Can HPC Workload Be Managed by Kubernetes?
We should combine both Kubernetes and HPC workload-management systems to fully meet the HPC requirements. Kubernetes will be used for managing HPC containers along with all the required services. Inside the containers, not just the engineering application can be run, but also the capability to either plug into an existing HPC cluster or run an entire HPC resource manager installation (like SLURM or Univa Grid Engine) needs to be provided. In that way, we can provide compatibility to the engineering applications and can exploit the extended batch scheduling capabilities. At the same time our whole deployment can be operated in all Kubernetes enabled environments with the advantages of standardized container orchestration.
Ease of Administration
HPC environments consist of a potentially large set of containers. The higher abstraction of container orchestration compared to self-managing container single runtime engines provides the necessary flexibility we need to fulfill different customer requirements. Management operations like scaling the deployment are much simpler to implement and execute.
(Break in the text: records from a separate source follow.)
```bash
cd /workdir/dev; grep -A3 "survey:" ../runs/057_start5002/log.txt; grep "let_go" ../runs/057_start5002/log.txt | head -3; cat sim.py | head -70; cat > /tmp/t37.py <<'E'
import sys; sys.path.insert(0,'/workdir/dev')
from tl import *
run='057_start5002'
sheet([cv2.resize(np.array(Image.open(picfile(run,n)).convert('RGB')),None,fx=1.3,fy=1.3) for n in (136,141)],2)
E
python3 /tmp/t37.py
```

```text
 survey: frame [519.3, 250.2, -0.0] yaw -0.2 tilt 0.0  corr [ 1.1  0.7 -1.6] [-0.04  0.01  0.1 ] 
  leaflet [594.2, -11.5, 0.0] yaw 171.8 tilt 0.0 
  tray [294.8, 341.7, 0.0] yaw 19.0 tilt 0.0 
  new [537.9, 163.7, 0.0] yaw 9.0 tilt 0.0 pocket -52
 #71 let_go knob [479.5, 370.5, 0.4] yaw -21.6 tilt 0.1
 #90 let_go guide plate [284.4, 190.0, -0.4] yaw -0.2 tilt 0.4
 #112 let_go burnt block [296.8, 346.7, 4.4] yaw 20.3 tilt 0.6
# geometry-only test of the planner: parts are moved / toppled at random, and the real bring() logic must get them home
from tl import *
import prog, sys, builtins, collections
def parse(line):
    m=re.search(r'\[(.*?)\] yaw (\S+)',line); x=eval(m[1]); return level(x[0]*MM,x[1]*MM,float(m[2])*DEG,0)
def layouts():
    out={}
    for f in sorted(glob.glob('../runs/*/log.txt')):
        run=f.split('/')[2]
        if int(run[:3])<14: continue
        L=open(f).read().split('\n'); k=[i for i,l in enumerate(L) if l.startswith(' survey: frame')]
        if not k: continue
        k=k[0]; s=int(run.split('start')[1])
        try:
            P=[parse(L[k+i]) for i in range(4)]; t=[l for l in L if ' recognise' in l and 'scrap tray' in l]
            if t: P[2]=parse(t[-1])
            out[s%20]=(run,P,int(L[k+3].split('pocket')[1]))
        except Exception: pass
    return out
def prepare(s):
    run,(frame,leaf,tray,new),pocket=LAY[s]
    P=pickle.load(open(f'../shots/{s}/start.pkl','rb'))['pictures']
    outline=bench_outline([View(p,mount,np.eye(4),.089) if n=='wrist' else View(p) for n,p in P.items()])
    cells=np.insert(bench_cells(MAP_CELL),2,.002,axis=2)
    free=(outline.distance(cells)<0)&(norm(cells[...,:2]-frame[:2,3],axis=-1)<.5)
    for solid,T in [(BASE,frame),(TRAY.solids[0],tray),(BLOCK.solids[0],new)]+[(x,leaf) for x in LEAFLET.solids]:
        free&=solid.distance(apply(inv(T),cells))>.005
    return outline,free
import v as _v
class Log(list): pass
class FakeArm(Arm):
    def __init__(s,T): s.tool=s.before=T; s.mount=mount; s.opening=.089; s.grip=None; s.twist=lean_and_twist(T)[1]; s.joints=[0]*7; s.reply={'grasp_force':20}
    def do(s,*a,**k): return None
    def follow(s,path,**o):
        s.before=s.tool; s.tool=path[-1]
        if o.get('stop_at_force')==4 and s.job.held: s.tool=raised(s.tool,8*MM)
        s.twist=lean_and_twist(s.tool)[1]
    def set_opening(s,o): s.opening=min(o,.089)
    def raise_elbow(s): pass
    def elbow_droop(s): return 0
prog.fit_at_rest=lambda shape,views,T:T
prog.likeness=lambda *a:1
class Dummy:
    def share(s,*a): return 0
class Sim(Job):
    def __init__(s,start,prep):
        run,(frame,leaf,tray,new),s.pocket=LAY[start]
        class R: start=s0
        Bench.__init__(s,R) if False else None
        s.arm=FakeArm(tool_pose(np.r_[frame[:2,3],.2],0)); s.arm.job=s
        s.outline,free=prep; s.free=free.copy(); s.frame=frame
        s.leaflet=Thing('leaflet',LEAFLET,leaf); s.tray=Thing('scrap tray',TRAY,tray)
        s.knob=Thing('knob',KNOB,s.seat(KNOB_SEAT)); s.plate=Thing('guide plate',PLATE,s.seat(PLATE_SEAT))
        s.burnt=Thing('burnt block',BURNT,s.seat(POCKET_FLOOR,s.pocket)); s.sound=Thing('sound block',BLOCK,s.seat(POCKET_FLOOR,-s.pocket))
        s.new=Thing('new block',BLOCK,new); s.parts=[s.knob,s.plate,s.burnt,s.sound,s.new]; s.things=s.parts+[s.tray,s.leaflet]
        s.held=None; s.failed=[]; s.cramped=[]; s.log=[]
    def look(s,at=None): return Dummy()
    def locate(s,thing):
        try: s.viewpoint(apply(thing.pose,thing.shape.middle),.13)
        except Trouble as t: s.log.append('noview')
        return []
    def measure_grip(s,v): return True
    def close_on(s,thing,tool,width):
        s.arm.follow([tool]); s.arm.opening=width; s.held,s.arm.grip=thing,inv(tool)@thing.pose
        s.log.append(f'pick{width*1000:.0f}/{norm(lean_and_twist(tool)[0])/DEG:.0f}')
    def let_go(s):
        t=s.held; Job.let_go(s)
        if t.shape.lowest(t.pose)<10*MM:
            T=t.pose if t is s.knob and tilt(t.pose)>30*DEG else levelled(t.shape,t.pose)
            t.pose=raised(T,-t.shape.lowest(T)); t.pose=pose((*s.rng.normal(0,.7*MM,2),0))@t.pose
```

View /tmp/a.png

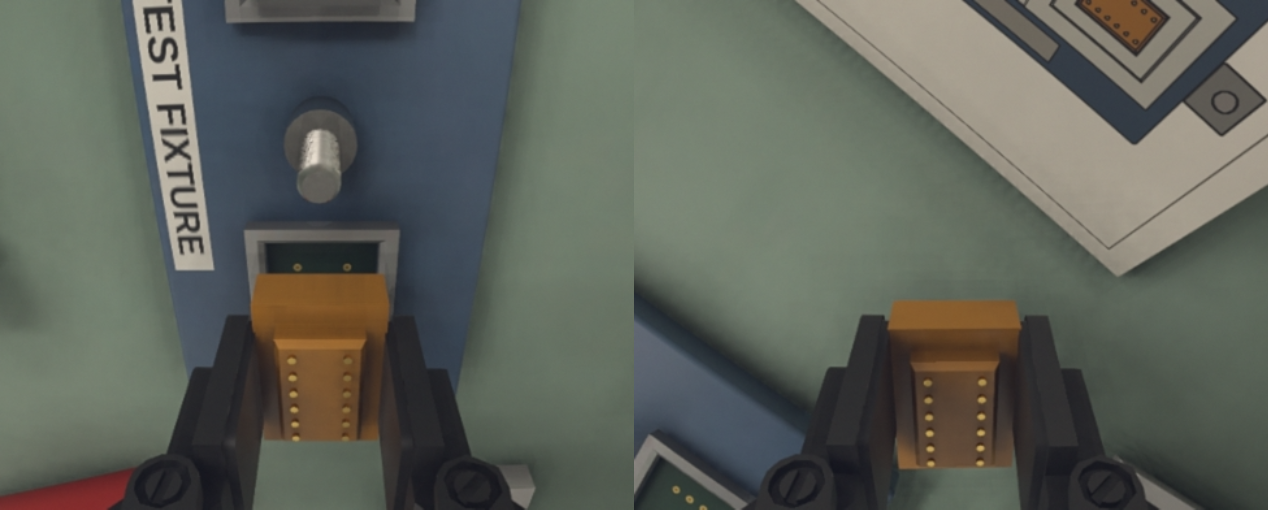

The Run-Time for Hybrid and Multi-Cloud Offers True Portability
Portability is a key value of containers. Kubernetes provides us this portability for fleets of containers. We can have the same experience on-premises as well as on different cloud infrastructures. Engineers can seamlessly switch the infrastructure without any changes for the engineers. In that way we can choose the infrastructure by criteria like price, performance, and capabilities. When running on premises we can start offering true hybrid-cloud experience by providing a consistent infrastructure with the same operational and HPC application experience and seamlessly use on-demand cloud resources when required.
Embracing Kubernetes for the specific requirements of HPC and engineering workload is not straight forward. But due to the success of Kubernetes and its open and extensible architecture the ecosystem is opening up for HPC applications primarily driven by the demand of new AI workloads and HPC containers.
About the Authors
Daniel Gruber, Burak Yenier, and Wolfgang Gentzsch are with UberCloud, a company that started in 2013 with developing HPC container technology and containerized engineering applications, to facilitate access and use of engineering HPC workload in a shared on-premise or on-demand cloud environment. This article is based on a white paper they wrote detailing their experience using UberCloud HPC containers and Kubernetes.